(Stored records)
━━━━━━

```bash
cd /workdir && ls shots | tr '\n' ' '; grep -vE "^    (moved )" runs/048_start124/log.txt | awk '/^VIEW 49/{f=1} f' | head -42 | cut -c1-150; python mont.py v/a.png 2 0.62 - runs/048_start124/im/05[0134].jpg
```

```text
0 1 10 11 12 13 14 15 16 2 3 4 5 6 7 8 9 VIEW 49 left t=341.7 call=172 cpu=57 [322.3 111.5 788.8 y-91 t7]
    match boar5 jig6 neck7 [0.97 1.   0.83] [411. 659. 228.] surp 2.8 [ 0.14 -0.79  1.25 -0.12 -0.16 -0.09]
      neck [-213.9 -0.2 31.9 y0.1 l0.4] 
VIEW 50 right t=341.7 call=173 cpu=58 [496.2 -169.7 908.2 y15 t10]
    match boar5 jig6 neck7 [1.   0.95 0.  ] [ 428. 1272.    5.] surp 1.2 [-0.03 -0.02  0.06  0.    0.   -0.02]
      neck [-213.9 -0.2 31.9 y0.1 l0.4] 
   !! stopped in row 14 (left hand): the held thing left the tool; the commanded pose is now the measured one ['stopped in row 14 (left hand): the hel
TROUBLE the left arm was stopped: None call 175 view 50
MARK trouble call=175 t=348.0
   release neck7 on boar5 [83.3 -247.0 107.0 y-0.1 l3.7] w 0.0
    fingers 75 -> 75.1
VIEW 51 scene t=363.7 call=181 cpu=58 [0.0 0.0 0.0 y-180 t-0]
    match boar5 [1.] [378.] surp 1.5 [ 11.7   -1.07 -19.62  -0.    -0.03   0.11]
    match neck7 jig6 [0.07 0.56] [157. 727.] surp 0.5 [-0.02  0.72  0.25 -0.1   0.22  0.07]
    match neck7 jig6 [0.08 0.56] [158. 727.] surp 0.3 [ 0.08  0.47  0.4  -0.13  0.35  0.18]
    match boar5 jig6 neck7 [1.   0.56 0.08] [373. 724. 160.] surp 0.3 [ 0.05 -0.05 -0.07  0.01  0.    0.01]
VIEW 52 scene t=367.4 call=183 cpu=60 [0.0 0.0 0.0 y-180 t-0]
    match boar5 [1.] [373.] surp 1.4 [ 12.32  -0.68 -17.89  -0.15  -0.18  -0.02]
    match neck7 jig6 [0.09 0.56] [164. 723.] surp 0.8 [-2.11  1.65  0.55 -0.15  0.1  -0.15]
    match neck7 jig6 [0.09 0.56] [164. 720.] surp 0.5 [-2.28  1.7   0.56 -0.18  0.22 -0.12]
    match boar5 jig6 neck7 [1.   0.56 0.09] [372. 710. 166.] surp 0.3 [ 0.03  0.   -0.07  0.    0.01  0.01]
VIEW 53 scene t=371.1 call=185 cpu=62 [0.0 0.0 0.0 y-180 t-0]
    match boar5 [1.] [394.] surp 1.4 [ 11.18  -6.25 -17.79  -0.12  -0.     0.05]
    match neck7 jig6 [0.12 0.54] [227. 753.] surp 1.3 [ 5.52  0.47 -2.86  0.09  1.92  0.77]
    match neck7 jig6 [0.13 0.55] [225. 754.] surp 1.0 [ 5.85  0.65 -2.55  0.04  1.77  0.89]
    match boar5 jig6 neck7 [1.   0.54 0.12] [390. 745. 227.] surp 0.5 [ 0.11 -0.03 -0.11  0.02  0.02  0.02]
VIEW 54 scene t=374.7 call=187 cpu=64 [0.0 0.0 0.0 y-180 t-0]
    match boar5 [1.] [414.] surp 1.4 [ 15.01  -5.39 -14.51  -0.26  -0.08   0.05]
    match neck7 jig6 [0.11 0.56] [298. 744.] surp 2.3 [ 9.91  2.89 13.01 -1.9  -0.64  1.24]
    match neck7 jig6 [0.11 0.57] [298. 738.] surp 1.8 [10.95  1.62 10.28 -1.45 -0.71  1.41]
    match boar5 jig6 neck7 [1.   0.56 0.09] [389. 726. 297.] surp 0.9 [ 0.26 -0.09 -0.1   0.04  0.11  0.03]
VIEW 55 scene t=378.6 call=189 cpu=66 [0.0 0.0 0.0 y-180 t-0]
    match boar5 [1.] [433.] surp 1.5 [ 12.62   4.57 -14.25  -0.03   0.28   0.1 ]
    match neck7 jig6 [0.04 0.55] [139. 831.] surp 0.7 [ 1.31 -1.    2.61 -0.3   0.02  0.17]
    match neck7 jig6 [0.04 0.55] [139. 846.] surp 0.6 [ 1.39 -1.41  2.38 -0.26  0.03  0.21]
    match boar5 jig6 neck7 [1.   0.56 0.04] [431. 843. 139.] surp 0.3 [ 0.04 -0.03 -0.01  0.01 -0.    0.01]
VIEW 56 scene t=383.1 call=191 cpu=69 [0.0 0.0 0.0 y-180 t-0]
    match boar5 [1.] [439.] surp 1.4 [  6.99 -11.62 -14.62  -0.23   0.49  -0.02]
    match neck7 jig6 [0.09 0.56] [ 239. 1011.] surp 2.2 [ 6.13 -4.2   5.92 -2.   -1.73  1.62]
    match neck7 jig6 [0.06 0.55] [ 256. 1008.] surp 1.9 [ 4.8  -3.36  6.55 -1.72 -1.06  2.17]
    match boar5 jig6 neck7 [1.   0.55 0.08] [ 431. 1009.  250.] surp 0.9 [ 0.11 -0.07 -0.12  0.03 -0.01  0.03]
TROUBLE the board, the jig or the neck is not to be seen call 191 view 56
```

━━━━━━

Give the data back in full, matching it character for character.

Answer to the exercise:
```bash
cd /workdir && ls shots | tr '\n' ' '; grep -vE "^    (moved )" runs/048_start124/log.txt | awk '/^VIEW 49/{f=1} f' | head -42 | cut -c1-150; python mont.py v/a.png 2 0.62 - runs/048_start124/im/05[0134].jpg
```

```text
0 1 10 11 12 13 14 15 16 2 3 4 5 6 7 8 9 VIEW 49 left t=341.7 call=172 cpu=57 [322.3 111.5 788.8 y-91 t7]
    match boar5 jig6 neck7 [0.97 1.   0.83] [411. 659. 228.] surp 2.8 [ 0.14 -0.79  1.25 -0.12 -0.16 -0.09]
      neck [-213.9 -0.2 31.9 y0.1 l0.4] 
VIEW 50 right t=341.7 call=173 cpu=58 [496.2 -169.7 908.2 y15 t10]
    match boar5 jig6 neck7 [1.   0.95 0.  ] [ 428. 1272.    5.] surp 1.2 [-0.03 -0.02  0.06  0.    0.   -0.02]
      neck [-213.9 -0.2 31.9 y0.1 l0.4] 
   !! stopped in row 14 (left hand): the held thing left the tool; the commanded pose is now the measured one ['stopped in row 14 (left hand): the hel
TROUBLE the left arm was stopped: None call 175 view 50
MARK trouble call=175 t=348.0
   release neck7 on boar5 [83.3 -247.0 107.0 y-0.1 l3.7] w 0.0
    fingers 75 -> 75.1
VIEW 51 scene t=363.7 call=181 cpu=58 [0.0 0.0 0.0 y-180 t-0]
    match boar5 [1.] [378.] surp 1.5 [ 11.7   -1.07 -19.62  -0.    -0.03   0.11]
    match neck7 jig6 [0.07 0.56] [157. 727.] surp 0.5 [-0.02  0.72  0.25 -0.1   0.22  0.07]
    match neck7 jig6 [0.08 0.56] [158. 727.] surp 0.3 [ 0.08  0.47  0.4  -0.13  0.35  0.18]
    match boar5 jig6 neck7 [1.   0.56 0.08] [373. 724. 160.] surp 0.3 [ 0.05 -0.05 -0.07  0.01  0.    0.01]
VIEW 52 scene t=367.4 call=183 cpu=60 [0.0 0.0 0.0 y-180 t-0]
    match boar5 [1.] [373.] surp 1.4 [ 12.32  -0.68 -17.89  -0.15  -0.18  -0.02]
    match neck7 jig6 [0.09 0.56] [164. 723.] surp 0.8 [-2.11  1.65  0.55 -0.15  0.1  -0.15]
    match neck7 jig6 [0.09 0.56] [164. 720.] surp 0.5 [-2.28  1.7   0.56 -0.18  0.22 -0.12]
    match boar5 jig6 neck7 [1.   0.56 0.09] [372. 710. 166.] surp 0.3 [ 0.03  0.   -0.07  0.    0.01  0.01]
VIEW 53 scene t=371.1 call=185 cpu=62 [0.0 0.0 0.0 y-180 t-0]
    match boar5 [1.] [394.] surp 1.4 [ 11.18  -6.25 -17.79  -0.12  -0.     0.05]
    match neck7 jig6 [0.12 0.54] [227. 753.] surp 1.3 [ 5.52  0.47 -2.86  0.09  1.92  0.77]
    match neck7 jig6 [0.13 0.55] [225. 754.] surp 1.0 [ 5.85  0.65 -2.55  0.04  1.77  0.89]
    match boar5 jig6 neck7 [1.   0.54 0.12] [390. 745. 227.] surp 0.5 [ 0.11 -0.03 -0.11  0.02  0.02  0.02]
VIEW 54 scene t=374.7 call=187 cpu=64 [0.0 0.0 0.0 y-180 t-0]
    match boar5 [1.] [414.] surp 1.4 [ 15.01  -5.39 -14.51  -0.26  -0.08   0.05]
    match neck7 jig6 [0.11 0.56] [298. 744.] surp 2.3 [ 9.91  2.89 13.01 -1.9  -0.64  1.24]
    match neck7 jig6 [0.11 0.57] [298. 738.] surp 1.8 [10.95  1.62 10.28 -1.45 -0.71  1.41]
    match boar5 jig6 neck7 [1.   0.56 0.09] [389. 726. 297.] surp 0.9 [ 0.26 -0.09 -0.1   0.04  0.11  0.03]
VIEW 55 scene t=378.6 call=189 cpu=66 [0.0 0.0 0.0 y-180 t-0]
    match boar5 [1.] [433.] surp 1.5 [ 12.62   4.57 -14.25  -0.03   0.28   0.1 ]
    match neck7 jig6 [0.04 0.55] [139. 831.] surp 0.7 [ 1.31 -1.    2.61 -0.3   0.02  0.17]
    match neck7 jig6 [0.04 0.55] [139. 846.] surp 0.6 [ 1.39 -1.41  2.38 -0.26  0.03  0.21]
    match boar5 jig6 neck7 [1.   0.56 0.04] [431. 843. 139.] surp 0.3 [ 0.04 -0.03 -0.01  0.01 -0.    0.01]
VIEW 56 scene t=383.1 call=191 cpu=69 [0.0 0.0 0.0 y-180 t-0]
    match boar5 [1.] [439.] surp 1.4 [  6.99 -11.62 -14.62  -0.23   0.49  -0.02]
    match neck7 jig6 [0.09 0.56] [ 239. 1011.] surp 2.2 [ 6.13 -4.2   5.92 -2.   -1.73  1.62]
    match neck7 jig6 [0.06 0.55] [ 256. 1008.] surp 1.9 [ 4.8  -3.36  6.55 -1.72 -1.06  2.17]
    match boar5 jig6 neck7 [1.   0.55 0.08] [ 431. 1009.  250.] surp 0.9 [ 0.11 -0.07 -0.12  0.03 -0.01  0.03]
TROUBLE the board, the jig or the neck is not to be seen call 191 view 56
```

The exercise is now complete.